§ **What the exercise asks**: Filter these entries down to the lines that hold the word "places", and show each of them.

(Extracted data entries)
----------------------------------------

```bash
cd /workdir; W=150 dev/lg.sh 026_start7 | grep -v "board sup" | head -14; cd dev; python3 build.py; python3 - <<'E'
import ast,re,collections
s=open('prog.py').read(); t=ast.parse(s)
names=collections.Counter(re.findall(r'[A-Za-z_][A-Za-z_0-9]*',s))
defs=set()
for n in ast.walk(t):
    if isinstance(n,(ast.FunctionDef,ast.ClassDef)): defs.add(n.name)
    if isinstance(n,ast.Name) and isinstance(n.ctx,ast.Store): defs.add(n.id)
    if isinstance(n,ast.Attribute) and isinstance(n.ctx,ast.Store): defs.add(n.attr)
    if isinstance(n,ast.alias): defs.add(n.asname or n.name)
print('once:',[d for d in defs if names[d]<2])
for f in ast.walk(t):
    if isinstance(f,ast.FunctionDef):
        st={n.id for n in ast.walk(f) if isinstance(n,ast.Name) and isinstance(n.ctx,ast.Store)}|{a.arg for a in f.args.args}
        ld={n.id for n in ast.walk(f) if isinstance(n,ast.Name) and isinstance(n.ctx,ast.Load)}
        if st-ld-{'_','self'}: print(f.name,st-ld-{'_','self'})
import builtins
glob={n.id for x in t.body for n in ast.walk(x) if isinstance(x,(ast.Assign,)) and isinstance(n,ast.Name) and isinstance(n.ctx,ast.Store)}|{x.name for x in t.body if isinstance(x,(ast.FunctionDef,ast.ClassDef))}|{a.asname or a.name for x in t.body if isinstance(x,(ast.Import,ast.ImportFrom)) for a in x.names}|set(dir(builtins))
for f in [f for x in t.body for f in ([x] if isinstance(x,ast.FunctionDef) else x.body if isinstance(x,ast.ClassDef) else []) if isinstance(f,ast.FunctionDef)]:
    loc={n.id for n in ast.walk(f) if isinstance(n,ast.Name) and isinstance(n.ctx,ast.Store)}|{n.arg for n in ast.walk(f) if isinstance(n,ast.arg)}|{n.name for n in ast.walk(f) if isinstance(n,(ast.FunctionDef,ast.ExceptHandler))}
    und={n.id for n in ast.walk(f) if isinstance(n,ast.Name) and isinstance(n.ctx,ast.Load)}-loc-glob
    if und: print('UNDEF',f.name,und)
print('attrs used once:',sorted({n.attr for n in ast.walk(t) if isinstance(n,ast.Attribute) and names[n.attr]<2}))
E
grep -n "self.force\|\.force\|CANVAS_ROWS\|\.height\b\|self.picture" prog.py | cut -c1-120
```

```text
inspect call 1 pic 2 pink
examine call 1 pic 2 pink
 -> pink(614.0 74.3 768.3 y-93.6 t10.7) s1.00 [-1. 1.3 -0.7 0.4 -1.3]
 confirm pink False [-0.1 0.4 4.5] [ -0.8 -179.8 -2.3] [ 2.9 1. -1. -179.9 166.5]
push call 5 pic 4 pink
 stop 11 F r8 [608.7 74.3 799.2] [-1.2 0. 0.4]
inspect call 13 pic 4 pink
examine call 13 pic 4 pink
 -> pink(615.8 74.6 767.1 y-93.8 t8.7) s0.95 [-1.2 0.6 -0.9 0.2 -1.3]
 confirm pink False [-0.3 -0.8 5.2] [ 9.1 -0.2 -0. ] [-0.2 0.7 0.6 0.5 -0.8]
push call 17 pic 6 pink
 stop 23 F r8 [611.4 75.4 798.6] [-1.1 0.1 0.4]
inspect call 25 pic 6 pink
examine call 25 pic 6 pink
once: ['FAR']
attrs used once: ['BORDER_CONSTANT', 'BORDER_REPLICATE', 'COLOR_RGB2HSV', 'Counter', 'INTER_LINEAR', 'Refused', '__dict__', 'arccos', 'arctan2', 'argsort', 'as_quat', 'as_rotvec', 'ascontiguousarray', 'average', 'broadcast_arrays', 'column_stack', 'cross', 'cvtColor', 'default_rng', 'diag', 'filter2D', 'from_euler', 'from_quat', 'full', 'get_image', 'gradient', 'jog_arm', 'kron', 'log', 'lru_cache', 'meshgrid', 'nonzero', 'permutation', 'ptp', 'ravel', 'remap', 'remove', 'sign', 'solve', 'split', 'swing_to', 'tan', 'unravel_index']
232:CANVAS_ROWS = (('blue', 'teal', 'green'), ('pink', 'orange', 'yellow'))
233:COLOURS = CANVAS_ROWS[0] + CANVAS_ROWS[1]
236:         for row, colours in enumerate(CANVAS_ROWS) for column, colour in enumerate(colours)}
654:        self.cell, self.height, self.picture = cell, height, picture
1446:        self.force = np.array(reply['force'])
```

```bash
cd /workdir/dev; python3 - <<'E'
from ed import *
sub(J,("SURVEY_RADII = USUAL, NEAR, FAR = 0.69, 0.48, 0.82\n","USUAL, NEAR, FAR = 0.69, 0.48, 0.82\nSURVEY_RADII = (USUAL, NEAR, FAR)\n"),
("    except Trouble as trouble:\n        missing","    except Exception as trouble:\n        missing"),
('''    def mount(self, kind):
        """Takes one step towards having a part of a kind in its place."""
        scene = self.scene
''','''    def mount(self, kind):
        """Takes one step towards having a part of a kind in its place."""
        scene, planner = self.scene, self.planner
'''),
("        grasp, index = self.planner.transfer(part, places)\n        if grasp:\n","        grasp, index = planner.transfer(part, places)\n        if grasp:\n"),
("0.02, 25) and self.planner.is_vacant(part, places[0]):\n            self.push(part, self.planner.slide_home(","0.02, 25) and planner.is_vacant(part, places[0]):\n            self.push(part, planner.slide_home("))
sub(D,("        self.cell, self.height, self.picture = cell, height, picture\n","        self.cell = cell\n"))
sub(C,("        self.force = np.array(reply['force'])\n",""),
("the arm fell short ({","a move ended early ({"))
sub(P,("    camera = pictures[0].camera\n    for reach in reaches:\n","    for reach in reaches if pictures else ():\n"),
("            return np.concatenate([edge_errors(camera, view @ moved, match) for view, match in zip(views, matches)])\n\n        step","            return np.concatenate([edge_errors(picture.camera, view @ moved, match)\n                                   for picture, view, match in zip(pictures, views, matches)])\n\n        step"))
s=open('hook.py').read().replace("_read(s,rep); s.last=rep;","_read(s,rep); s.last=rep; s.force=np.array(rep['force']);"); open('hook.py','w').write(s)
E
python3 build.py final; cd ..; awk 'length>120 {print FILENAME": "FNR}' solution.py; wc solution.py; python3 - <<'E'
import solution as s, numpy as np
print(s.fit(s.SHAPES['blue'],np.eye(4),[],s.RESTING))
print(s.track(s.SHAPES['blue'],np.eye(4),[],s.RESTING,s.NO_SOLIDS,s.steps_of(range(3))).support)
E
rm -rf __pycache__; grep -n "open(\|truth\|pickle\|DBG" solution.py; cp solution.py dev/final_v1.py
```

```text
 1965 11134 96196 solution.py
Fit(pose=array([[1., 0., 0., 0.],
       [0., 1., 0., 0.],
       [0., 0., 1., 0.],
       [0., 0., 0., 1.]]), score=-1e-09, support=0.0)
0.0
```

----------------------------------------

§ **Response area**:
("        grasp, index = self.planner.transfer(part, places)\n        if grasp:\n","        grasp, index = planner.transfer(part, places)\n        if grasp:\n"),
("0.02, 25) and self.planner.is_vacant(part, places[0]):\n            self.push(part, self.planner.slide_home(","0.02, 25) and planner.is_vacant(part, places[0]):\n            self.push(part, planner.slide_home("))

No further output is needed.